A larger issue is how to ensure adequate retirement income for the population without forcing people into gambling with their life savings to supplement their meager social security checks.  It may be time to rethink not only our banking and financial structure but the entire social umbrella that our Founding Fathers called the Common Wealth.  

Deficit hawks cry that we cannot afford more spending.  But according to Richard Cook, who formerly served at the U.S. Treasury Department, the government could print and spend several trillion new dollars into the money supply without causing price inflation.  Writing in Global Research in April 2007, he noted that the U.S. Gross Domestic Product in 2006 came to $12.98 trillion, while the total national income came to only $10.23 trillion; and at least 10 percent of that income was reinvested rather than spent on goods and services.

Total available purchasing power was thus only about $9.21 trillion, or $3.77 trillion less than the collective price of goods and services sold.  Where did consumers get the extra $3.77 trillion?  They had to borrow it, and they borrowed it from banks that created it with accounting entries on their books.  If the government had replaced this bank-created money with debt-free government-created money, the total money supply would have remained unchanged.  That means a whopping $3.77 trillion in new government-issued money could have been fed into the economy in 2006 without increasing the inflation rate.

In a 1924 book called Social Credit, C. H. Douglas suggested that government-issued money could be used to pay a guaranteed basic income for all.  Richard Cook proposes a national dividend of $10,000 per adult and $5,000 per dependent child annually.  In 2007, that would have worked out to about $2.6 trillion to provide a basic security blanket for everyone.
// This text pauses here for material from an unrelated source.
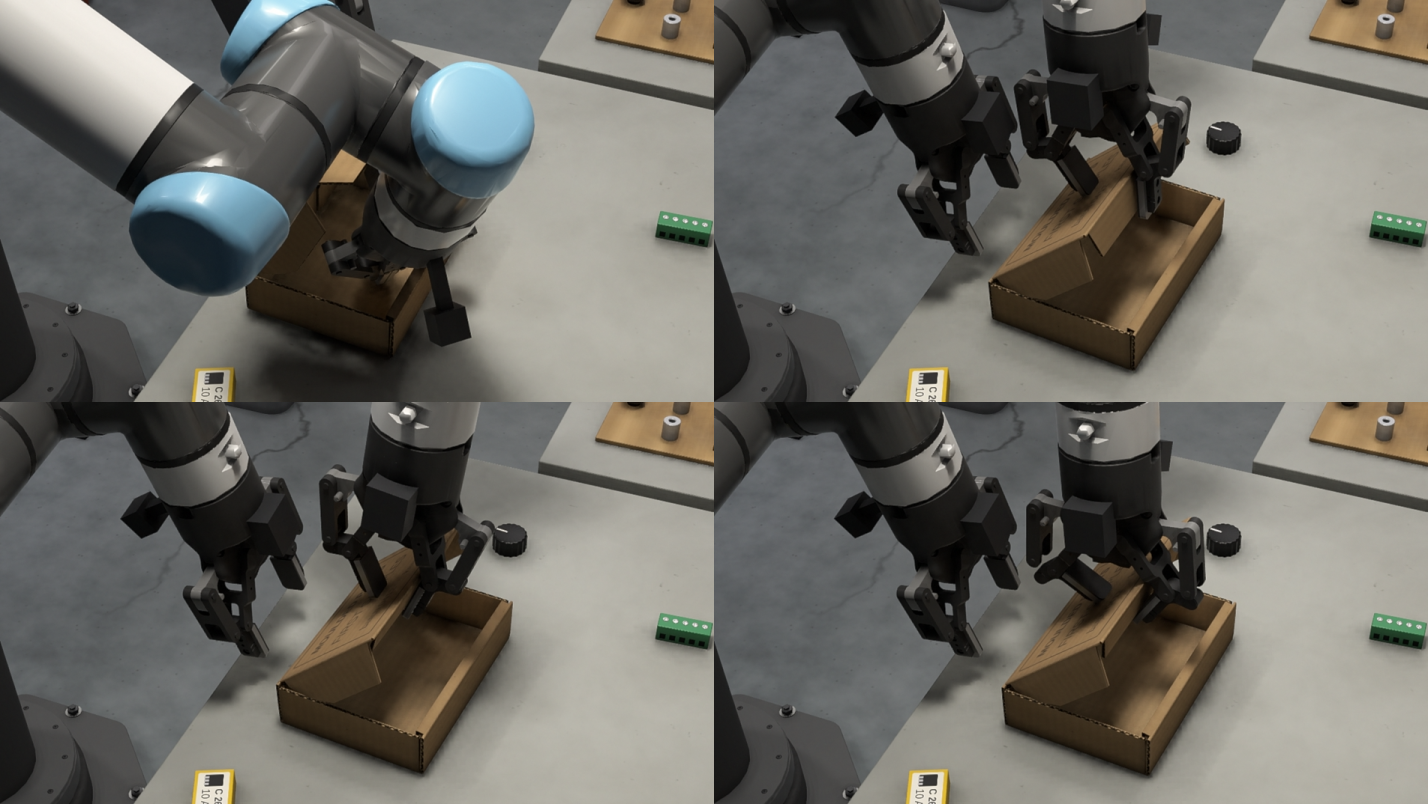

The Federal Reserve has funneled $4.6 trillion to Wall Street in bailout money, most of it generated via “quantitative easing” (in effect, printing money); yet hyperinflation has not resulted.  To the contrary, what we have today is dangerous deflation. The M3 money supply shrank in the last year by 5.5 percent, and the rate at which it is shrinking is accelerating.  The explanation for this anomaly is that the Fed’s $4.6 trillion added by quantitative easing fell far short of the estimated $10 trillion that disappeared from the money supply when the “shadow lenders” exited the market, after discovering that the “triple-A” mortgage-backed securities they had been purchasing from Wall Street were actually very risky investments.  

Whether or not a national dividend is the best way to reflate the money supply, the important point here is that the government might be able to issue and spend several trillion dollars into the economy without creating hyperinflation.  The money would merely make up for the shortfall between GDP and purchasing power, replacing the debt-money created as loans by private banks.  As long as resources are sitting idle and people are unemployed -- and as long as the new money is used to put these resources together productively to create new goods and services -- price inflation will not result.  Creating the national money supply is the sovereign right of governments, not of banks; and if the government wants to remain sovereign, it needs to exercise that right.